Adrien miró sus grandes ojos azules, que lo contemplaban expectantes, incapaces de ocultar el asombro, la incertidumbre, el anhelo. Sinceros, sinceros y honestos, vibrantes y apasionados.

Y, ahora, también, temerosos de su respuesta.

Suspiró con dolor, odiándose por lo que iba a hacer, pero ella no le dejaba ninguna alternativa. Tenía que irse. Para siempre. Cuanto antes. Como fuera.

La miró a los ojos con suficiencia y sonrió con lástima.
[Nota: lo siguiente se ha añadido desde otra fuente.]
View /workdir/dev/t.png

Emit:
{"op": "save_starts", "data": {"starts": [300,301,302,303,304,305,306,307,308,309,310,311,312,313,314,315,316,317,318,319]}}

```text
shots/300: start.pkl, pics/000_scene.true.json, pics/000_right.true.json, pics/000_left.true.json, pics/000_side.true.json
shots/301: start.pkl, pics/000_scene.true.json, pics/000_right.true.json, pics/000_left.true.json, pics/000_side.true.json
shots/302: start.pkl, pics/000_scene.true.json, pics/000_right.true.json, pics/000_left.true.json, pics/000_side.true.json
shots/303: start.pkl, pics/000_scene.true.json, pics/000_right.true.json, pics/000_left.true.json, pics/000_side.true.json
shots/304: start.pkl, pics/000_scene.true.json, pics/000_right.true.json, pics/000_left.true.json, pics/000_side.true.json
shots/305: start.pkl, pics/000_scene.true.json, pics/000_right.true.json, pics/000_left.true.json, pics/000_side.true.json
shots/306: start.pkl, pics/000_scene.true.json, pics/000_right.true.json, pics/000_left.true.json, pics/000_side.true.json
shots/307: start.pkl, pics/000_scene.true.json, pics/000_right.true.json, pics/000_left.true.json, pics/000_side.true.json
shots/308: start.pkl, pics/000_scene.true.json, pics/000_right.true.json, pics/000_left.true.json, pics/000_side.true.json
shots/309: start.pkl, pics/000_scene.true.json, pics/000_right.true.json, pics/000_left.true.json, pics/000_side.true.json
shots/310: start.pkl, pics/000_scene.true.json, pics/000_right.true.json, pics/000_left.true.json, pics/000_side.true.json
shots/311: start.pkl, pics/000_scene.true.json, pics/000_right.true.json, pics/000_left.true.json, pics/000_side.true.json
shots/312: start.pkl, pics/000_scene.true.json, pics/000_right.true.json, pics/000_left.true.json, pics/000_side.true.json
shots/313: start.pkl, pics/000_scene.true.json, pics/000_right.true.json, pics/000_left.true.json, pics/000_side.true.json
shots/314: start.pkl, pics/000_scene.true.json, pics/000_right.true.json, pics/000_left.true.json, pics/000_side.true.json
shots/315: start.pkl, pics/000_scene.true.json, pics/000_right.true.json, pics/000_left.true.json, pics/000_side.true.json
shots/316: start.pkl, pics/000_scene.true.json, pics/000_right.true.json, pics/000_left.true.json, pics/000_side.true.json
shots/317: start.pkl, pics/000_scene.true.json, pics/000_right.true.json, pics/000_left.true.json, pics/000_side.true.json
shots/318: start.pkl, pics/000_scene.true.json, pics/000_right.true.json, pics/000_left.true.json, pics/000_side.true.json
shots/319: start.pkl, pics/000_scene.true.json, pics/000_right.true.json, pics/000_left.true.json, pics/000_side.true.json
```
—No lo hagas, Inés. No puedo negar que tu interés por… volver me resulta halagador, y es evidente que eres una mujer hermosa, pero no tienes la sofisticación necesaria para el tipo de relación que estoy acostumbrado a mantener. No puedo negar que eres bella y resuelta, pero también eres altiva, fría y distante. He visto cómo tratas a los pobres infelices que revolotean a tu alrededor: les dejas que te admiren, que te cortejen, sabiendo que nunca te pondrás a su alcance. Pero yo no encuentro atractivas a chiquillas engreídas, demasiado conscientes de su propia importancia. Yo deseo a mujeres de verdad. Mujeres que saben lo que quieren, que no se asustan de su propia pasión, que conocen los deseos de un hombre y no los temen. Y sería una lástima que te pusieras en evidencia deseando volver, Inés. Por supuesto que habrá otros hombres que sepan apreciar los encantos que tan generosamente estabas dispuesta a ofrecerme, pero yo… En fin, mis gustos son más mundanos. Y, ahora, si me disculpas, mis pacientes me esperan. No soy para ti, Inés. Espero que lo entiendas.

Y con aquellas palabras, salió del despacho sin volverse ni un instante a contemplarla.

Tuvieron que transcurrir varios segundos hasta que Inés consiguió que el aire llegara a sus pulmones. Un puñetazo no la habría noqueado con mayor eficacia. Permaneció sentada, con la cabeza dando vueltas, sin saber siquiera si respiraba. A pesar del calor que allí hacía, un frío glacial había calado hasta sus huesos, y apenas era capaz de comprender qué había sucedido.

Oh, pero qué estúpida era, se dijo cuando pudo ir rehaciéndose, a punto del llanto. Estúpida, necia, insensata… Con apenas una caricia aquel hombre había conseguido dejarla reducida al nivel de una idiota babeante, que se había lanzado de cabeza a insinuarse sin recato ni prudencia. Oh, Dios, en qué había estado pensando…

Aquel contacto tenue y ardiente le había hecho olvidar su dignidad, su decoro, su honor. Tratando de detener el torrente de humillación que agitaba su cuerpo, se secó las lágrimas con rabia y se levantó. Muy bien, si aquello era lo que aquel francés arrogante quería, aquello era lo que iba a tener. Se podía meter su maldito hospital por donde le cupiera. Ella, por su parte, volvería a ocuparse de lo que hacía antes de que él se entrometiera en su vida. Y a partir de ese momento, dedicaría todas sus energías a olvidar que alguna vez lo había conocido.